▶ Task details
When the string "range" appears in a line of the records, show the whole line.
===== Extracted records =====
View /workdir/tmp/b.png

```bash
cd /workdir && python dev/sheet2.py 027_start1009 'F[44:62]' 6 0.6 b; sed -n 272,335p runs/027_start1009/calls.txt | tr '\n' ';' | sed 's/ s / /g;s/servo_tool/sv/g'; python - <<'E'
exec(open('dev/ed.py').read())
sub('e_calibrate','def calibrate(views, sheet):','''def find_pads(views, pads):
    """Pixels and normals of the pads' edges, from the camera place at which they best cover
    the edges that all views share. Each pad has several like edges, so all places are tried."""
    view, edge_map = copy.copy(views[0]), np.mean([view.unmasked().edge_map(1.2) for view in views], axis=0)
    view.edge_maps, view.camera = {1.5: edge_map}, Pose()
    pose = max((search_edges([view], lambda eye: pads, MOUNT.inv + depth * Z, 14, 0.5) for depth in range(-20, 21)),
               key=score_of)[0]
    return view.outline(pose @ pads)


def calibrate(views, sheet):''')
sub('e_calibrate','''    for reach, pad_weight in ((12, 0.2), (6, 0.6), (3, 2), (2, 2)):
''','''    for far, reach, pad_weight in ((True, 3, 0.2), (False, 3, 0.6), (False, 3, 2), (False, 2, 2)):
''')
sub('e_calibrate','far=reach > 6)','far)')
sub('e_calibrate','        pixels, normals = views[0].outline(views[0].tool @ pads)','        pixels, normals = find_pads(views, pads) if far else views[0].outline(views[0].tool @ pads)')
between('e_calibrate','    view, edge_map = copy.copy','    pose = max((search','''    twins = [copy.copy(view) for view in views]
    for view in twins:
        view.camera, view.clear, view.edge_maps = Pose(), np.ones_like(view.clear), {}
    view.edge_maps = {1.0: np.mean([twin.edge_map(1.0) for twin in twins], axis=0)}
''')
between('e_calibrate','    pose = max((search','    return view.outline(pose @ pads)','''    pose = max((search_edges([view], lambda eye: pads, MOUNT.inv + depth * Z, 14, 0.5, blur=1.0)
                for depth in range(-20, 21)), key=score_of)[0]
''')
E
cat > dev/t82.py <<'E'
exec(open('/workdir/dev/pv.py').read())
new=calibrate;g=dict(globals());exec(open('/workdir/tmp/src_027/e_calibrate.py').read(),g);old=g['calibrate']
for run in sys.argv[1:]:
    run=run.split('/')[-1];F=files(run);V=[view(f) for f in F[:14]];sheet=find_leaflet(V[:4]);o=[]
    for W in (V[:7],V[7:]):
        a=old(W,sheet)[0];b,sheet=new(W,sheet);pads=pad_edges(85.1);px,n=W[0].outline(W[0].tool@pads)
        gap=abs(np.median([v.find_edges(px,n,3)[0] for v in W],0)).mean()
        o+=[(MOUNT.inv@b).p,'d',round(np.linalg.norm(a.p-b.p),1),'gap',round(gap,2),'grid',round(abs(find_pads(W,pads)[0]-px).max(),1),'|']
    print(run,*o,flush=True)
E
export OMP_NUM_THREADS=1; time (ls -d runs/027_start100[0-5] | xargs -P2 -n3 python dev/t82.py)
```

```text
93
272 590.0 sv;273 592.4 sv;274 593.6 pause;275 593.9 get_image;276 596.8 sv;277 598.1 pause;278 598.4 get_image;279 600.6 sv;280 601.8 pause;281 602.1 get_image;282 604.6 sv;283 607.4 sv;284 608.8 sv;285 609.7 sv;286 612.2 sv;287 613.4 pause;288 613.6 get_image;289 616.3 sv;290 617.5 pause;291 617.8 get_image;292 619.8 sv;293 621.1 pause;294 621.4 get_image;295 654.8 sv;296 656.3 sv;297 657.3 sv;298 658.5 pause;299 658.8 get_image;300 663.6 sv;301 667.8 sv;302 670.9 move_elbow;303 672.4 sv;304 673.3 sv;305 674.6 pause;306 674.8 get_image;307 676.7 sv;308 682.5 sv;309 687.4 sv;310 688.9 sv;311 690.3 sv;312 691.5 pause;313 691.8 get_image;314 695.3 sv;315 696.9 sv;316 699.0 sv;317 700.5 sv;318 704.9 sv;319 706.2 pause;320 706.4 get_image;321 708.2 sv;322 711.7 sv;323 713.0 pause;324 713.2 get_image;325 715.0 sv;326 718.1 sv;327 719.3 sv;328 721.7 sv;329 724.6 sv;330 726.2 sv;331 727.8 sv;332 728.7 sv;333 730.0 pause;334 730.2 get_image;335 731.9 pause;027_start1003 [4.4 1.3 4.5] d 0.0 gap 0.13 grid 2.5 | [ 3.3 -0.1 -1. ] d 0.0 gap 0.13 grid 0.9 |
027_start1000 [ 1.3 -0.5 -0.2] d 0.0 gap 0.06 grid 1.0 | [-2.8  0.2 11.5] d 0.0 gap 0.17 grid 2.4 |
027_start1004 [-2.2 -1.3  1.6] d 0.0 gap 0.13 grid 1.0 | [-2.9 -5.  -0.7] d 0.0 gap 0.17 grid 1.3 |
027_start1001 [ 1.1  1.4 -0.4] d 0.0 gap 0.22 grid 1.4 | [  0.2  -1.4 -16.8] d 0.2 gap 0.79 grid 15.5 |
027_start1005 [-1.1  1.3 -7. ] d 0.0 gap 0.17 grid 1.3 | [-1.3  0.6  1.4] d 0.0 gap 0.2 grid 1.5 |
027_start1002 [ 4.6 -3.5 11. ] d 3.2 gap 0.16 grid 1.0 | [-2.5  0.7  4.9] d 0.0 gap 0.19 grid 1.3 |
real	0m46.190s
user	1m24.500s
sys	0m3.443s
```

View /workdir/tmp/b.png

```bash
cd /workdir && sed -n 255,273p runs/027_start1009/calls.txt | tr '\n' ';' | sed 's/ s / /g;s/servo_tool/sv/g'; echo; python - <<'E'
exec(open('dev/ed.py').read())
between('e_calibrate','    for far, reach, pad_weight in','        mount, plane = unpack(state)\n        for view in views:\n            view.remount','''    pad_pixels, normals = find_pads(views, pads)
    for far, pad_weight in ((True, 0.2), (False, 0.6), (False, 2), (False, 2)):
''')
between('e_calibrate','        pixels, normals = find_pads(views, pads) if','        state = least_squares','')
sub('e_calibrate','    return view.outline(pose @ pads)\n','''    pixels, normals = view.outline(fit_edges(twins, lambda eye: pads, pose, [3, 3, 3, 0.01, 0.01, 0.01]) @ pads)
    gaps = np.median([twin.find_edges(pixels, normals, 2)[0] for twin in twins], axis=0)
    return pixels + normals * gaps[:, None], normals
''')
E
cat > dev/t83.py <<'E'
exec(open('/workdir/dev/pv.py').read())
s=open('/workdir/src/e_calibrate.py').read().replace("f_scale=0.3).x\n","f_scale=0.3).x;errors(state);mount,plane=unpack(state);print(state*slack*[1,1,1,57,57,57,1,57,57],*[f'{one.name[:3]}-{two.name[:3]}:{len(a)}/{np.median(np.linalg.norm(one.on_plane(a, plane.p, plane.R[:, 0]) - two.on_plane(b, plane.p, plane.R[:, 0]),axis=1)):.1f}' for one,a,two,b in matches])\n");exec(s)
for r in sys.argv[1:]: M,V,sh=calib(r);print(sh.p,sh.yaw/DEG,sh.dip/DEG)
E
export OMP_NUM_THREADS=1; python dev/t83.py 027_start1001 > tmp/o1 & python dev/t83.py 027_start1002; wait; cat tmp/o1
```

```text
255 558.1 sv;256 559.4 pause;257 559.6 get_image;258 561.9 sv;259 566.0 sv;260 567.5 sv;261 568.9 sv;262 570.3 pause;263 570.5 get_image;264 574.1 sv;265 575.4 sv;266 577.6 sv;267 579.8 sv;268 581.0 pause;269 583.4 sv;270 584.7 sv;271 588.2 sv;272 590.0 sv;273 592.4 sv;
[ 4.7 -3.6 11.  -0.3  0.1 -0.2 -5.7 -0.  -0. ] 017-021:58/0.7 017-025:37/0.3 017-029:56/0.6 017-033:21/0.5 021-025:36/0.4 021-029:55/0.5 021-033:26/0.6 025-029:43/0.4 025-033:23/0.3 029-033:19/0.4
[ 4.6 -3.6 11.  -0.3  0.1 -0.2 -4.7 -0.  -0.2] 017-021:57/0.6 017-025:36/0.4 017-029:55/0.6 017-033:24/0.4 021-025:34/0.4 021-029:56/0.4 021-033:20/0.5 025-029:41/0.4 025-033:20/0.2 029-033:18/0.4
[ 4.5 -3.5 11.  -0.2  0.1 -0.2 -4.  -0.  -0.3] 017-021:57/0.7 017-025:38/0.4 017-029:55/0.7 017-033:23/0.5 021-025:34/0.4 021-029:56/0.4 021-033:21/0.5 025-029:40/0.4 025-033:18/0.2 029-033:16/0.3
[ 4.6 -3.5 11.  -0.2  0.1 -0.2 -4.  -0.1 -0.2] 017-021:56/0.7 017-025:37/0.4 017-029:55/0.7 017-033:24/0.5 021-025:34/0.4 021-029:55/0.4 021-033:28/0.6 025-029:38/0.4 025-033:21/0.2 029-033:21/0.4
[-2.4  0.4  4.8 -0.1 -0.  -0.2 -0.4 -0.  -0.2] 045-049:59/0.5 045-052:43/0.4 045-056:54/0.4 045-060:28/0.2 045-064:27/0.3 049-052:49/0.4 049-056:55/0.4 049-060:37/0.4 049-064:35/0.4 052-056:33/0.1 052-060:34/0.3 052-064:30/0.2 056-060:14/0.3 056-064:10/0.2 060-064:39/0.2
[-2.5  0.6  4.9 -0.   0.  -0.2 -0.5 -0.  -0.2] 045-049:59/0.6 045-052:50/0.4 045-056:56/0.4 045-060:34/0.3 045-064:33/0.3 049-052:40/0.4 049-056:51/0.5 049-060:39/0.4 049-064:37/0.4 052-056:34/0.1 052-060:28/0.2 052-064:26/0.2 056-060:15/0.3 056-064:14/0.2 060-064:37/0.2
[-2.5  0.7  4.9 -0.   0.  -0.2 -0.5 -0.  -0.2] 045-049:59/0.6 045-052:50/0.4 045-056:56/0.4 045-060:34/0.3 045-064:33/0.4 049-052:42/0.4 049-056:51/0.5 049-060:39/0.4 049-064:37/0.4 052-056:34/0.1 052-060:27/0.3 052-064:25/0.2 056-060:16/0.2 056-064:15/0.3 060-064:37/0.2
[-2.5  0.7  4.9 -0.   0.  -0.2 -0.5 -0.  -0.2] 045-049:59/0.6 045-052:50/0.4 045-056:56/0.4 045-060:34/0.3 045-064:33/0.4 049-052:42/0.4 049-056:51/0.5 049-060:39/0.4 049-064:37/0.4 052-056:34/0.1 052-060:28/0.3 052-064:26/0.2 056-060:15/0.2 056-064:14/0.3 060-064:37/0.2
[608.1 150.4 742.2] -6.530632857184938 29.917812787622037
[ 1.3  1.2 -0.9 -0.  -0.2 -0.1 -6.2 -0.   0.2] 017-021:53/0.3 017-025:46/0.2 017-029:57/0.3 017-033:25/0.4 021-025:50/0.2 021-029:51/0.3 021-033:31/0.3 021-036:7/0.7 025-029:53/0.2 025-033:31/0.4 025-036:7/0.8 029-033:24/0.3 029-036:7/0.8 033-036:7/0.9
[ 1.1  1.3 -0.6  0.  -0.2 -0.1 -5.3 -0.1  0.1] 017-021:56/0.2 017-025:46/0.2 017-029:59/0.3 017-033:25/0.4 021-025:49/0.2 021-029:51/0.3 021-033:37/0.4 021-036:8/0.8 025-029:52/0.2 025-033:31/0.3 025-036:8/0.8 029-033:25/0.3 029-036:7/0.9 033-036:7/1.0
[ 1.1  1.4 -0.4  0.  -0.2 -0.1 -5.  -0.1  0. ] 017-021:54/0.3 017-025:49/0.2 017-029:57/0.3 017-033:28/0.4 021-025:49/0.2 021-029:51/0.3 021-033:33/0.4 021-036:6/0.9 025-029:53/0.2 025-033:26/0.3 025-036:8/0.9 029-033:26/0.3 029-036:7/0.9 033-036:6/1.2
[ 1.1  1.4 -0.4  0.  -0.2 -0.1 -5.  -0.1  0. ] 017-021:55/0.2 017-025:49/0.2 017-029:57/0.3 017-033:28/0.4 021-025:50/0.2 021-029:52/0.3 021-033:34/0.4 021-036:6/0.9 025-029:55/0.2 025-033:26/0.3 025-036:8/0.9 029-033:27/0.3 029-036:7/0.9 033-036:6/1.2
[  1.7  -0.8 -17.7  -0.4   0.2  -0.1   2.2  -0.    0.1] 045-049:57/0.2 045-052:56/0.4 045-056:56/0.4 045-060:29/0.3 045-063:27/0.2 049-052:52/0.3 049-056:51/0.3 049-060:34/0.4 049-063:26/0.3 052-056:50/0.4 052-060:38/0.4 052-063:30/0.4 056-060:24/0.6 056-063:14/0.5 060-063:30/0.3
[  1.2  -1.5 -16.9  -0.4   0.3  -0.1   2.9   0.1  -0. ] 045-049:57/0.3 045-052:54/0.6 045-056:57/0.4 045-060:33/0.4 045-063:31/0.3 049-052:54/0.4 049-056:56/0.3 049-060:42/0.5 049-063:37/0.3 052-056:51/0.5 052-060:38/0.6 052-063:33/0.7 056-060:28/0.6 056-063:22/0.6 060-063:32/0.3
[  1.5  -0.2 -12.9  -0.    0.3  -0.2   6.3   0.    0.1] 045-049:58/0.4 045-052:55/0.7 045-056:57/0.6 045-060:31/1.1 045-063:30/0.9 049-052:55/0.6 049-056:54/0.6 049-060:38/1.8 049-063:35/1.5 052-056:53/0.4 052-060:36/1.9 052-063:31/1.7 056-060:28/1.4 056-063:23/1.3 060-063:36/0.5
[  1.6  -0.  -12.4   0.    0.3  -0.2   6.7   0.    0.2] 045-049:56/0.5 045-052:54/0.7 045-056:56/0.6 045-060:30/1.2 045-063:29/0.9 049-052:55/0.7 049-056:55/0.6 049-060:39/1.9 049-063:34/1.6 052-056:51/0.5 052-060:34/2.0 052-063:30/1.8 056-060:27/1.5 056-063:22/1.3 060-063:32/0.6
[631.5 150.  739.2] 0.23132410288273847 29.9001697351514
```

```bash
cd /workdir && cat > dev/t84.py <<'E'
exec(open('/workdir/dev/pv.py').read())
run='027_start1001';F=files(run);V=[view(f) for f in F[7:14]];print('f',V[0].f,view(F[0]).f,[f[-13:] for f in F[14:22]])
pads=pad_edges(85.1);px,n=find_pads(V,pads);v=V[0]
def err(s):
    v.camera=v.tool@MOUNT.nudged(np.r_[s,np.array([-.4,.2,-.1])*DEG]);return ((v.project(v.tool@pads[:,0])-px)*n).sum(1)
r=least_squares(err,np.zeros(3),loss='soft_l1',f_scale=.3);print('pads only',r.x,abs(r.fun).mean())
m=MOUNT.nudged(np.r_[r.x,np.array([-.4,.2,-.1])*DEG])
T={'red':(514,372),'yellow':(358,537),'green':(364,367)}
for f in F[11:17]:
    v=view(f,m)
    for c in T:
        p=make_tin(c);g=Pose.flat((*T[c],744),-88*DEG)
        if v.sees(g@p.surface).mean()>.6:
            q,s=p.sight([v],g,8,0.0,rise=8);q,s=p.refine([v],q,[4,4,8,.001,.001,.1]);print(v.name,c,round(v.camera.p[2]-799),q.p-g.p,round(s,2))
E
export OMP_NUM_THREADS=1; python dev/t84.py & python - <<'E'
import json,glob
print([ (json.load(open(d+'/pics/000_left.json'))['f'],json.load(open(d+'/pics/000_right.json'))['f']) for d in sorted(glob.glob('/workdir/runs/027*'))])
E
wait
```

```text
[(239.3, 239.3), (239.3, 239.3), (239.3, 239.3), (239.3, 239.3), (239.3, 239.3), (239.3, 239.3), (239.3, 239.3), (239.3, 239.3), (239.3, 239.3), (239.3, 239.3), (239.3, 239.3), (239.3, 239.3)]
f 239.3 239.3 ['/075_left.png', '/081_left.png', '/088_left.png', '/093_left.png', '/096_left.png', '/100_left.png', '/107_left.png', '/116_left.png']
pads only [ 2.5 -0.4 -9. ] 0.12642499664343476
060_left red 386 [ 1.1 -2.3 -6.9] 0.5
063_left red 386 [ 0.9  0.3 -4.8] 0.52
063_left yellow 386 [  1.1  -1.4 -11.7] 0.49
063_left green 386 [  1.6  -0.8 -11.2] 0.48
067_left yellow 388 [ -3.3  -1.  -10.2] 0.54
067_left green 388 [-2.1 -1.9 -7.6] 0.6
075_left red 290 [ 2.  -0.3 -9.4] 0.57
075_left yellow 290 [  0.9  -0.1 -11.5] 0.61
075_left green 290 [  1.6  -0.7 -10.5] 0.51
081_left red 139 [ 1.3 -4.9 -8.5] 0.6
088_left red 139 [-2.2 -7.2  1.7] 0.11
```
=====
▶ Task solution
    pose = max((search_edges([view], lambda eye: pads, MOUNT.inv + depth * Z, 14, 0.5) for depth in range(-20, 21)),
                for depth in range(-20, 21)), key=score_of)[0]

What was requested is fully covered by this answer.